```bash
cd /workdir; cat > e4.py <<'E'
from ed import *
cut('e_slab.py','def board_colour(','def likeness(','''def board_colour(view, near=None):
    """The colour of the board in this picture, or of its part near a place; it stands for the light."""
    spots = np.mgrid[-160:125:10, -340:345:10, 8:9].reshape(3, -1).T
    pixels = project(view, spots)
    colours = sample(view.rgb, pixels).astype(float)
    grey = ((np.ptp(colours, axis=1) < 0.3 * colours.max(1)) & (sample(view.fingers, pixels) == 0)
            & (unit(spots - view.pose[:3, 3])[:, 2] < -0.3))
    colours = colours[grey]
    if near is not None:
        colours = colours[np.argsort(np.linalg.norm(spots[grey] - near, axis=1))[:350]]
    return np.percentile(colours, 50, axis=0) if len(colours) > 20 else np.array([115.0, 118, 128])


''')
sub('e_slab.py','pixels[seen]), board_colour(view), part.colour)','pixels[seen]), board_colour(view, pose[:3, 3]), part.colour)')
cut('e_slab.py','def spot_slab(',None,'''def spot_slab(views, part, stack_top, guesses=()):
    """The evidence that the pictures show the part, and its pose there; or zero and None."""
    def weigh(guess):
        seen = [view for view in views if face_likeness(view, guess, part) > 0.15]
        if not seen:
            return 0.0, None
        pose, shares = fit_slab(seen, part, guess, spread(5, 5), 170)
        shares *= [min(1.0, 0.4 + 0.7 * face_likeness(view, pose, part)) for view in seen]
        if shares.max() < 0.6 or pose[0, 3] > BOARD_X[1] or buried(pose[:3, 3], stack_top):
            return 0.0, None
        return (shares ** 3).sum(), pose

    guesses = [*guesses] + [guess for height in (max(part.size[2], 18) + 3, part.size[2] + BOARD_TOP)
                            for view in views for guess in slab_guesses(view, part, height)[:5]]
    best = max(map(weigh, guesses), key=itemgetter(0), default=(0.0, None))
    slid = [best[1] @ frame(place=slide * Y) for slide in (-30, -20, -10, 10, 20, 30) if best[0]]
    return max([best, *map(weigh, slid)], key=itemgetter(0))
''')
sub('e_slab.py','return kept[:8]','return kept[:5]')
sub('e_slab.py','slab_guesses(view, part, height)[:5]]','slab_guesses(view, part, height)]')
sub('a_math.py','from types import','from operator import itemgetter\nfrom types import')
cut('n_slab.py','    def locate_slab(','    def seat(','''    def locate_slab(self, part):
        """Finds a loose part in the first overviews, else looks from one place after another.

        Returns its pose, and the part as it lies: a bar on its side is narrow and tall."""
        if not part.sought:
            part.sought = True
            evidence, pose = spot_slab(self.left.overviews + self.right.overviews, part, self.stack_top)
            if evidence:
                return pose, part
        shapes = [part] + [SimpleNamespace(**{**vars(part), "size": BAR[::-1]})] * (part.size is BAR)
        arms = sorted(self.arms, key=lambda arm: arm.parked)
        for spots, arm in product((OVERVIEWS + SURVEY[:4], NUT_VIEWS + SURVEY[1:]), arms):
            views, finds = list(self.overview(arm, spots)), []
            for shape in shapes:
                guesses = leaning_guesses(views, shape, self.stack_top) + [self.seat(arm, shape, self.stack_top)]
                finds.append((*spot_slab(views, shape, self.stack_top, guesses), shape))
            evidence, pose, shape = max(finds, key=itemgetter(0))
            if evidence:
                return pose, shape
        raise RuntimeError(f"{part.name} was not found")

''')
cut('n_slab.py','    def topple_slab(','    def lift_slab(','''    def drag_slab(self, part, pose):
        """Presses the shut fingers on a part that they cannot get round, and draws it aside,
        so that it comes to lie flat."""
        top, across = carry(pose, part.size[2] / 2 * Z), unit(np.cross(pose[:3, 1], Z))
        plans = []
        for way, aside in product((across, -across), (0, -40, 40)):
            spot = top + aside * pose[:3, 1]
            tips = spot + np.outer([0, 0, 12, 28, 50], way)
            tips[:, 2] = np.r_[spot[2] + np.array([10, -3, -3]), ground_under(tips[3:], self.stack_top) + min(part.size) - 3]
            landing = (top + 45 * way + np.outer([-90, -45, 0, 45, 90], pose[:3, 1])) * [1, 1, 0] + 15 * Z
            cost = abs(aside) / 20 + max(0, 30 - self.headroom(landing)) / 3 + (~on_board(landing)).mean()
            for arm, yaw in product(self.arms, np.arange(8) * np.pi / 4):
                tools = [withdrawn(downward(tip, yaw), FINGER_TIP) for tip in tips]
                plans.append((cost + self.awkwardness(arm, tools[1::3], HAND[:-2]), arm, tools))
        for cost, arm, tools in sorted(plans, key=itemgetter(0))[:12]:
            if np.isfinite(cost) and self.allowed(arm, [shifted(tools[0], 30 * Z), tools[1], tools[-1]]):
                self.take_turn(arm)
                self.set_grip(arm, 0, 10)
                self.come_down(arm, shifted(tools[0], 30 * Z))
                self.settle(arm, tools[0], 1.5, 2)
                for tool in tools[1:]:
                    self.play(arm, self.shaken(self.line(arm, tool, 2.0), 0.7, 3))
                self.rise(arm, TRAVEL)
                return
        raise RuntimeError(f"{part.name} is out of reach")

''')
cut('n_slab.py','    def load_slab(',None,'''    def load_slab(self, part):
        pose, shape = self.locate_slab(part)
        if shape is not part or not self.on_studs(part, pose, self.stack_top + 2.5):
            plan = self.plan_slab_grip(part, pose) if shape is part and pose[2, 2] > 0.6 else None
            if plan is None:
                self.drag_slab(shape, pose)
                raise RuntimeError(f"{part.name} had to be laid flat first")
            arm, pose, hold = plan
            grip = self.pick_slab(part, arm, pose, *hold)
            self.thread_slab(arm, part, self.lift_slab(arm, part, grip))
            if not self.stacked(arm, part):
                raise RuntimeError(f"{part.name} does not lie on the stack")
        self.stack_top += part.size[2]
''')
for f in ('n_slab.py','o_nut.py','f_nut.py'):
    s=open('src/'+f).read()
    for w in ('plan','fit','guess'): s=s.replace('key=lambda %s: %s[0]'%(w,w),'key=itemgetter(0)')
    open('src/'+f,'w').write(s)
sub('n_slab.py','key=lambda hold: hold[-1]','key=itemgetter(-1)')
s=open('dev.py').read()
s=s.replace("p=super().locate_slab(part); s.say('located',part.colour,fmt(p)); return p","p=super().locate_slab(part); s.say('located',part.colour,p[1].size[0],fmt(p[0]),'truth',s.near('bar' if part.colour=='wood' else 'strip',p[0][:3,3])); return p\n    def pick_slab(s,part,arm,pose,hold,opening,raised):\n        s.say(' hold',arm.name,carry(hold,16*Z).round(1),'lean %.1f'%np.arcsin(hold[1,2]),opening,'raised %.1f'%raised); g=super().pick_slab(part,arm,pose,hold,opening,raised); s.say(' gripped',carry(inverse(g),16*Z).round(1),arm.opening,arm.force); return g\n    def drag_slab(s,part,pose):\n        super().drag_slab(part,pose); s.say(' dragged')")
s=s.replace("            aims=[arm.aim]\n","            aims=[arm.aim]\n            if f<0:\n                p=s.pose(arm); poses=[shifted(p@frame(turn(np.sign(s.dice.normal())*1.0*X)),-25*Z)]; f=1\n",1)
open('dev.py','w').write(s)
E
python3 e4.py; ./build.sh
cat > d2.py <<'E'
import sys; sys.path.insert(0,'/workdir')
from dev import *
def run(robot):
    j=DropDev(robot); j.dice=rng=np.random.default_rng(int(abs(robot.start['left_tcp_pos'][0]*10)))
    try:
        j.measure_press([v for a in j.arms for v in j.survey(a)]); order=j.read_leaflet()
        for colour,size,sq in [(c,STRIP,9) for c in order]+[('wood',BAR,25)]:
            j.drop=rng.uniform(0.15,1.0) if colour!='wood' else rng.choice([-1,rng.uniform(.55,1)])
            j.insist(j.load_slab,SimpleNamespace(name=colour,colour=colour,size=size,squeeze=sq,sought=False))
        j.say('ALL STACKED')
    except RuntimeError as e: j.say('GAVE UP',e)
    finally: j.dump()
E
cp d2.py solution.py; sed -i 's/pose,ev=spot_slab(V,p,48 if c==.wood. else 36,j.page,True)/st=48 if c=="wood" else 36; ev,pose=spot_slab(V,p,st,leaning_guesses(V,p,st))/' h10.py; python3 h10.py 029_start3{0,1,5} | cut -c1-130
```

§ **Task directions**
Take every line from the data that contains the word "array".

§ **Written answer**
    return np.percentile(colours, 50, axis=0) if len(colours) > 20 else np.array([115.0, 118, 128])
            tips[:, 2] = np.r_[spot[2] + np.array([10, -3, -3]), ground_under(tips[3:], self.stack_top) + min(part.size) - 3]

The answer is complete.